Methods: We report the first series of 4patients with histologically documented sarcoidosis who received teriparatide therapy for severe osteoporosis manifesting as a fracture cascade with multilevel vertebral fractures. When teriparatide was started, 1patient was receiving 10mg of prednisone equivalents per day, 1 was progressively tapering glucocorticoid dose, 2 had never received any glucocorticoid treatment.

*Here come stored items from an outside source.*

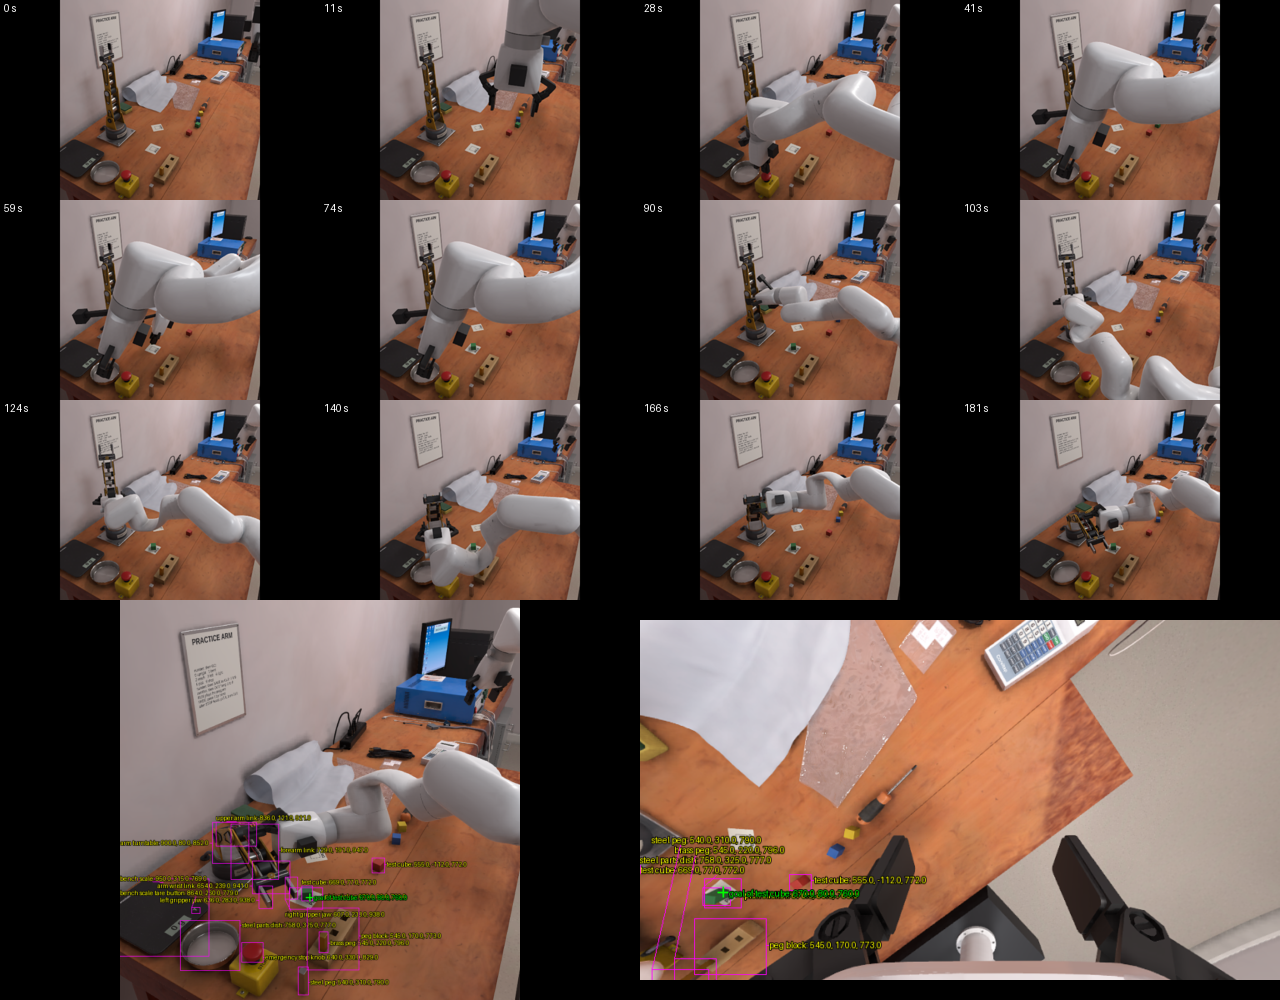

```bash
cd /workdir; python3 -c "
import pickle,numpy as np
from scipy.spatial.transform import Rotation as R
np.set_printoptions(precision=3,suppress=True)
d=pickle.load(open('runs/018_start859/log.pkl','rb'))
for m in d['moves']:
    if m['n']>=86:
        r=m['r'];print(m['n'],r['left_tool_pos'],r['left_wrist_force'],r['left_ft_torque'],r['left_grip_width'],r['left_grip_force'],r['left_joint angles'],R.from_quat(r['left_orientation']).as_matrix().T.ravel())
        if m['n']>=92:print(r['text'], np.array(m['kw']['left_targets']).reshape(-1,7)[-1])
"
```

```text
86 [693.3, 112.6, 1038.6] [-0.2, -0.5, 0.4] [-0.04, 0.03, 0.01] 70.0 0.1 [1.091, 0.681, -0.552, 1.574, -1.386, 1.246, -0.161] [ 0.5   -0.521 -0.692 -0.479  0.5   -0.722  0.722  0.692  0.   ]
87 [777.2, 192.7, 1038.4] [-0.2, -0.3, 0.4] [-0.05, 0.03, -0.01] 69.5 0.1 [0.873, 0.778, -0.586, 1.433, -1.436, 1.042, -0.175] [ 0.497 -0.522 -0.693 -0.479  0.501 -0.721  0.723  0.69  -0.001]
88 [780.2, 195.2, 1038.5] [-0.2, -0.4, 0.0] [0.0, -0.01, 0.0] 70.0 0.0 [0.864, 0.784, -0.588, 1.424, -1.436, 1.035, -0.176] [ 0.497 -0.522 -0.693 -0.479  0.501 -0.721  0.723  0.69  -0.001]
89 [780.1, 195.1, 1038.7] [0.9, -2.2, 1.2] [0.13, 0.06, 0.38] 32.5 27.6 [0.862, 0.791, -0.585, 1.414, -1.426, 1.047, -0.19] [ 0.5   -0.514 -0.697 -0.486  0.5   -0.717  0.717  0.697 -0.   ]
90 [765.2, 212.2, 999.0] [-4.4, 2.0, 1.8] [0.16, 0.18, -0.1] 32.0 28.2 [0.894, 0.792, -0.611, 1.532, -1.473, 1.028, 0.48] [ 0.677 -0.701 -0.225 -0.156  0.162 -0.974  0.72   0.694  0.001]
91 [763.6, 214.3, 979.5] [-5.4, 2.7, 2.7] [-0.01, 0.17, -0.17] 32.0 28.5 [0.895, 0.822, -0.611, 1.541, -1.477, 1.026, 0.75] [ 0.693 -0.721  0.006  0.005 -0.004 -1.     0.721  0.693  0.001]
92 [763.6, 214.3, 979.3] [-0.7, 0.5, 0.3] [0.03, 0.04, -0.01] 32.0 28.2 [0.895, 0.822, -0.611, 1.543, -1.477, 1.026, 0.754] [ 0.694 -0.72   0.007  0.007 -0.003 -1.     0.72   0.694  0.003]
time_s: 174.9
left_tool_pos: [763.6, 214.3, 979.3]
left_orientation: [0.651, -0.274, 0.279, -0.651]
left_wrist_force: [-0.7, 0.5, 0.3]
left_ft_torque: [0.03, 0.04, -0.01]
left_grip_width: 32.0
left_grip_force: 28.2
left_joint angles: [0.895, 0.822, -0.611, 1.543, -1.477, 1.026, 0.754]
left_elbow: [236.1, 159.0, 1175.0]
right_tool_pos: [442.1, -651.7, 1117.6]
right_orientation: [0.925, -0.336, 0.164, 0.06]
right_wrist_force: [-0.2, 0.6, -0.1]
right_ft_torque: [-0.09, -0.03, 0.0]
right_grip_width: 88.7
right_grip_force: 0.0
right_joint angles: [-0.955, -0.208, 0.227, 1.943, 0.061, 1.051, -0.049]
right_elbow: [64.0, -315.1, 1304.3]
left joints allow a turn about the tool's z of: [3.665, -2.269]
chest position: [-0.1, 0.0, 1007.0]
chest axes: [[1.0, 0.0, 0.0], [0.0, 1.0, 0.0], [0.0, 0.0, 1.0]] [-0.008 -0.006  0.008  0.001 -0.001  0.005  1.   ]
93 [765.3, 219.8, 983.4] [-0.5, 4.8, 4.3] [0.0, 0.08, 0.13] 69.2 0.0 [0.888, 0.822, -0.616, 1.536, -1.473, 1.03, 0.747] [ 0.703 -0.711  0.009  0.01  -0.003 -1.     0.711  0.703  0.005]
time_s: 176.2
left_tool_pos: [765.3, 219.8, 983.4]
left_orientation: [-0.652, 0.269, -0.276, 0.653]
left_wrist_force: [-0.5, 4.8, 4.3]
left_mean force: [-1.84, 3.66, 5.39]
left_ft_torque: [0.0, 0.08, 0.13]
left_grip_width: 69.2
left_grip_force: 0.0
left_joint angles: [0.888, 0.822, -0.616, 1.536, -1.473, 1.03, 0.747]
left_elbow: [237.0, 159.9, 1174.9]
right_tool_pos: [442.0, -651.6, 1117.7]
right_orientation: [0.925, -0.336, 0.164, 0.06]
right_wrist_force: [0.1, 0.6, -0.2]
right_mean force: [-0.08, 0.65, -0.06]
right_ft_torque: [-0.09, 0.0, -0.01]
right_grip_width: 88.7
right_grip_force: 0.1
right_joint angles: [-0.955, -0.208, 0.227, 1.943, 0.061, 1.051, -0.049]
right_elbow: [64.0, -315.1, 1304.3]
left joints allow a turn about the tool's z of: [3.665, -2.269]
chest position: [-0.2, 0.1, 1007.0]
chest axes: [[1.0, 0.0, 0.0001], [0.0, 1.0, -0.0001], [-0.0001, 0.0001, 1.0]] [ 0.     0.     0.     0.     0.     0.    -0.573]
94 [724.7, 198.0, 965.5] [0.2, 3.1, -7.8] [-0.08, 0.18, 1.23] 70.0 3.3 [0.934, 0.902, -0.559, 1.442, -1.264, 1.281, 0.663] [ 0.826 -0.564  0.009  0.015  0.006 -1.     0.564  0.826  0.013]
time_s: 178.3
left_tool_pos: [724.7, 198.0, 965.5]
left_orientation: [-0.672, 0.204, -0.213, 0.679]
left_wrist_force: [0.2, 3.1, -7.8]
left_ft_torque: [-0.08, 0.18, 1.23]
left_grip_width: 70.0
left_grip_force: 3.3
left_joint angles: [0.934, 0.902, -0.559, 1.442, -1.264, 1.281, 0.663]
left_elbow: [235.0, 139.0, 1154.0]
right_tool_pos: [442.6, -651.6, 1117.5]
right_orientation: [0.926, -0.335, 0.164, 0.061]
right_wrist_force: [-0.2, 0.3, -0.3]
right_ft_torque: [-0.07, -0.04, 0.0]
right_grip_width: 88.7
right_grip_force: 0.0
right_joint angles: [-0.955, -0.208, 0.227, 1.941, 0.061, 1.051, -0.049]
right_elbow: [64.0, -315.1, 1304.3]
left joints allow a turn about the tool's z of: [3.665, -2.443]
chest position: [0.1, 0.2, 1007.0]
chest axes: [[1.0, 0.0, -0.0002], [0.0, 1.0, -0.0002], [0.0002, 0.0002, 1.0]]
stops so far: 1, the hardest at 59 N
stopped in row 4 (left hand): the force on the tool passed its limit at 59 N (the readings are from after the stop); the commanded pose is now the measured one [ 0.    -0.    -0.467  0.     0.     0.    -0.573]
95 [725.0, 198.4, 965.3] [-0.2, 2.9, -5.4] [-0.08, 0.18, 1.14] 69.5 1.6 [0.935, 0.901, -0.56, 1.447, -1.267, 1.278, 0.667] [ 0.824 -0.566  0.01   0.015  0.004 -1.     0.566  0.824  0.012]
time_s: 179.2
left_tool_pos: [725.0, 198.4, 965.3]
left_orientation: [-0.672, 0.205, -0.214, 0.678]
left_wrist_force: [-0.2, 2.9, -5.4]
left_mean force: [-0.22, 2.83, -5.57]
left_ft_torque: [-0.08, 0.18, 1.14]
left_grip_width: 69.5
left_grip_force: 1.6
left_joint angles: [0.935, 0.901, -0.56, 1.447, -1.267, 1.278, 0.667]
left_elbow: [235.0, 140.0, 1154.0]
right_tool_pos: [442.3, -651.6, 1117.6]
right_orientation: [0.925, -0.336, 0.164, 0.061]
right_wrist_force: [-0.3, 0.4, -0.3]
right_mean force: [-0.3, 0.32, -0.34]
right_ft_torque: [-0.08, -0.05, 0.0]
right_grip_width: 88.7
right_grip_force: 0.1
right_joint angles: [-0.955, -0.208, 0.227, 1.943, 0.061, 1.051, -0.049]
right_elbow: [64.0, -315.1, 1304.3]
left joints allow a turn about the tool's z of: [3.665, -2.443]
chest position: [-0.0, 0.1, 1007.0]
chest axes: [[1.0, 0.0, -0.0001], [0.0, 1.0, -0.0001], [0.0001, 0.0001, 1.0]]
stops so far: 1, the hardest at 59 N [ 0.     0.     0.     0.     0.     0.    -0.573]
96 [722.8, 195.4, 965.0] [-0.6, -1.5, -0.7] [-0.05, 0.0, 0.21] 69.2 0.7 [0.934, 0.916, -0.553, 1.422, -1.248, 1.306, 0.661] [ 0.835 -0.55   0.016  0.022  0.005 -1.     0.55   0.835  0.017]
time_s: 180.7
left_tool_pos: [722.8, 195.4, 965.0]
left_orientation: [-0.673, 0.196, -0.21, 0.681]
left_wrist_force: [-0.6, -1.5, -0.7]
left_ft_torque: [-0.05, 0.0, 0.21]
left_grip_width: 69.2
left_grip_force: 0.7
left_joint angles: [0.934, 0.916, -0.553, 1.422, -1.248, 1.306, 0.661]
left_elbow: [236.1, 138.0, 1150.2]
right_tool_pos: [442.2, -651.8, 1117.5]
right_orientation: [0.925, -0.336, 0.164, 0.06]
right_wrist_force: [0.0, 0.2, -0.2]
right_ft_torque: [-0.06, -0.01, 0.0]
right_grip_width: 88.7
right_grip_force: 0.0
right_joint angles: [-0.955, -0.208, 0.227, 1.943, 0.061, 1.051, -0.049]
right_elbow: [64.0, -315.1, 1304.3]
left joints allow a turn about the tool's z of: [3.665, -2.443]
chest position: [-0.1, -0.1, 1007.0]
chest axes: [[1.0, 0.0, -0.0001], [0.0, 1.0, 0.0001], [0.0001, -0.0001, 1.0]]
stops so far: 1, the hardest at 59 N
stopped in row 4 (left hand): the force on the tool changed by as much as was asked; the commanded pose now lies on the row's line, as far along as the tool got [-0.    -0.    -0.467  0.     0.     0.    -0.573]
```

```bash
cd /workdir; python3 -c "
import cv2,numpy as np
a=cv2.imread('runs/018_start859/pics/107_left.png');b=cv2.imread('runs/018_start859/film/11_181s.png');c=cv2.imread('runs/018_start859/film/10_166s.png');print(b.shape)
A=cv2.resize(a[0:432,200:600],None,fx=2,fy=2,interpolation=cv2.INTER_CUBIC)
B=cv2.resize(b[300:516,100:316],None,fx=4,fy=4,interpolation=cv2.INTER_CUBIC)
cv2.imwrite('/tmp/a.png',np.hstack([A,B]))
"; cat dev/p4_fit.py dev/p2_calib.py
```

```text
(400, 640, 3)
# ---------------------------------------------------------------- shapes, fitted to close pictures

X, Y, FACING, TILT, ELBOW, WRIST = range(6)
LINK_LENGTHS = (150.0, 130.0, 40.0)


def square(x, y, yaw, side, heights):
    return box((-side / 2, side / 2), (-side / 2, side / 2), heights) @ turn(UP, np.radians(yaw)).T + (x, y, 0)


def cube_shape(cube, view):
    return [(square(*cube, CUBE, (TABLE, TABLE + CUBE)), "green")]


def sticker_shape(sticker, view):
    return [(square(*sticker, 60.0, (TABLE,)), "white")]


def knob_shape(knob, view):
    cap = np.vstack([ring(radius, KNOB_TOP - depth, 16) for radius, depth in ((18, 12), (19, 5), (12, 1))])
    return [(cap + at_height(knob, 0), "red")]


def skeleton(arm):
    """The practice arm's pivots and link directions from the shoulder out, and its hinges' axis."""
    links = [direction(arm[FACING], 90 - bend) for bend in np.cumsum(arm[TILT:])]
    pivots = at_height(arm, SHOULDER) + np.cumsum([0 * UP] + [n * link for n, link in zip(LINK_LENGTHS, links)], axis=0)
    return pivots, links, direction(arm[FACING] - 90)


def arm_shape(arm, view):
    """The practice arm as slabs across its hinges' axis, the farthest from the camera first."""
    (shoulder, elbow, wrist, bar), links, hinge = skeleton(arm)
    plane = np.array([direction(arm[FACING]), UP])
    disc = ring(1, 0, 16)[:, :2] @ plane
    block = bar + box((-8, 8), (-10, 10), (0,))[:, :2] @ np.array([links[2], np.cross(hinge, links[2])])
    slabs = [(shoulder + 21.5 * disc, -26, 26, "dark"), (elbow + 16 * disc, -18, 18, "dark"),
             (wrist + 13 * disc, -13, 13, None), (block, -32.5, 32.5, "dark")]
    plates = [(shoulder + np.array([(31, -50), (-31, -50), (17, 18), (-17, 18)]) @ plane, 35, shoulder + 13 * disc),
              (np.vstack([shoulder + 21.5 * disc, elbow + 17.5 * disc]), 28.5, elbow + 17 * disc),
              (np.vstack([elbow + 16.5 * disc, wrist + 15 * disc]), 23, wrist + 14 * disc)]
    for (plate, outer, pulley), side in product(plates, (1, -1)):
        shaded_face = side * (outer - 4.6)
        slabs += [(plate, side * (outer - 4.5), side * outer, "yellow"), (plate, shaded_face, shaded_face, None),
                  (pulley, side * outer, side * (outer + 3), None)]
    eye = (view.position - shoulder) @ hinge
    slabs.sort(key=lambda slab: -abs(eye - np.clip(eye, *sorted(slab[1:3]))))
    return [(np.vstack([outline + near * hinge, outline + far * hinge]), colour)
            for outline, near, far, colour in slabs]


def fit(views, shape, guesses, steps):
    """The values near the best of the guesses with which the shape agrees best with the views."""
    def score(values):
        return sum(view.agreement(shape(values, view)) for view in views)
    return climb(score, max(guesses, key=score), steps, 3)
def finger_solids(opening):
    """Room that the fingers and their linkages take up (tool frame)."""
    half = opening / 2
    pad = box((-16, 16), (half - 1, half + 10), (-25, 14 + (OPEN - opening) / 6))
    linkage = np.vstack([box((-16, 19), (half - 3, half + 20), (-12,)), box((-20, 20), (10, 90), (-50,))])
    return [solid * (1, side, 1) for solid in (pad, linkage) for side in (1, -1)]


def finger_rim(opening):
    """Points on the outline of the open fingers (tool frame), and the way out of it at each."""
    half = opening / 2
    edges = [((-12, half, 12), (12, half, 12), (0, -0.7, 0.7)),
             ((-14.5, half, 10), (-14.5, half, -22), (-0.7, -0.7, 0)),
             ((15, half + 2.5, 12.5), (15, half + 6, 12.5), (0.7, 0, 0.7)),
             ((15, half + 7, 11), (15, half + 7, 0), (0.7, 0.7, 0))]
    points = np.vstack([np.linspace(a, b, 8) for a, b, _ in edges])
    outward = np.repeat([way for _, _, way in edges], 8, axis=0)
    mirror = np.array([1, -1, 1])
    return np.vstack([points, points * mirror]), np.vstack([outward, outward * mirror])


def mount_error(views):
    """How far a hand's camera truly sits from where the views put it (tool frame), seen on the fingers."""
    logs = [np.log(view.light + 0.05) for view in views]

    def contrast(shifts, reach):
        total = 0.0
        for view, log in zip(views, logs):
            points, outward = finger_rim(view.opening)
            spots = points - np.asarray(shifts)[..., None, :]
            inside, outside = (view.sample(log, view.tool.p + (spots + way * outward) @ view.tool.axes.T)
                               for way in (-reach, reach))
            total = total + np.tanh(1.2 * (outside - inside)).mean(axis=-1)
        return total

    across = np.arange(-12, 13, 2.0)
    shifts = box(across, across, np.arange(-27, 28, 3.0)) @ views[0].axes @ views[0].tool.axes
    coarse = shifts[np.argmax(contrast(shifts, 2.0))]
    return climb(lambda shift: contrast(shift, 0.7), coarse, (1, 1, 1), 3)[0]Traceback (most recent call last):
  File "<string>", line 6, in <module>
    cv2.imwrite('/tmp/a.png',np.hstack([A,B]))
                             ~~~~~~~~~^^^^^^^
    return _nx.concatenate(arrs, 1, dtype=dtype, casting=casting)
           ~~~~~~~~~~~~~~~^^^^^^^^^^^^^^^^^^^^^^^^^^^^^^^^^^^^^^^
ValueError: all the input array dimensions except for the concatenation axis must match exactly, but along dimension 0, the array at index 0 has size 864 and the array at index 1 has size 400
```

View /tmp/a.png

Results: In all 4patients, teriparatide was effective in halting the fracture cascade, including in the 2patients who remained on long-term glucocorticoid therapy. None of the patients developed hypercalcemia. During teriparatide therapy, 3patients underwent a flare or a complication of sarcoidosis. Only the patient on stable glucocorticoid treatment did not present any adverse event. Before teriparatide initiation, sarcoidosis had been well controlled in all 3patients for several years.
Conclusions: Even if the implication of teriparatide is unclear, the appearance of adverse events in 3 out of 4patients in this small series suggest caution in the use of teriparatide in patients with sarcoidosis.
Keywords: Fracture; Osteoporosis; Sarcoidosis; Teriparatide.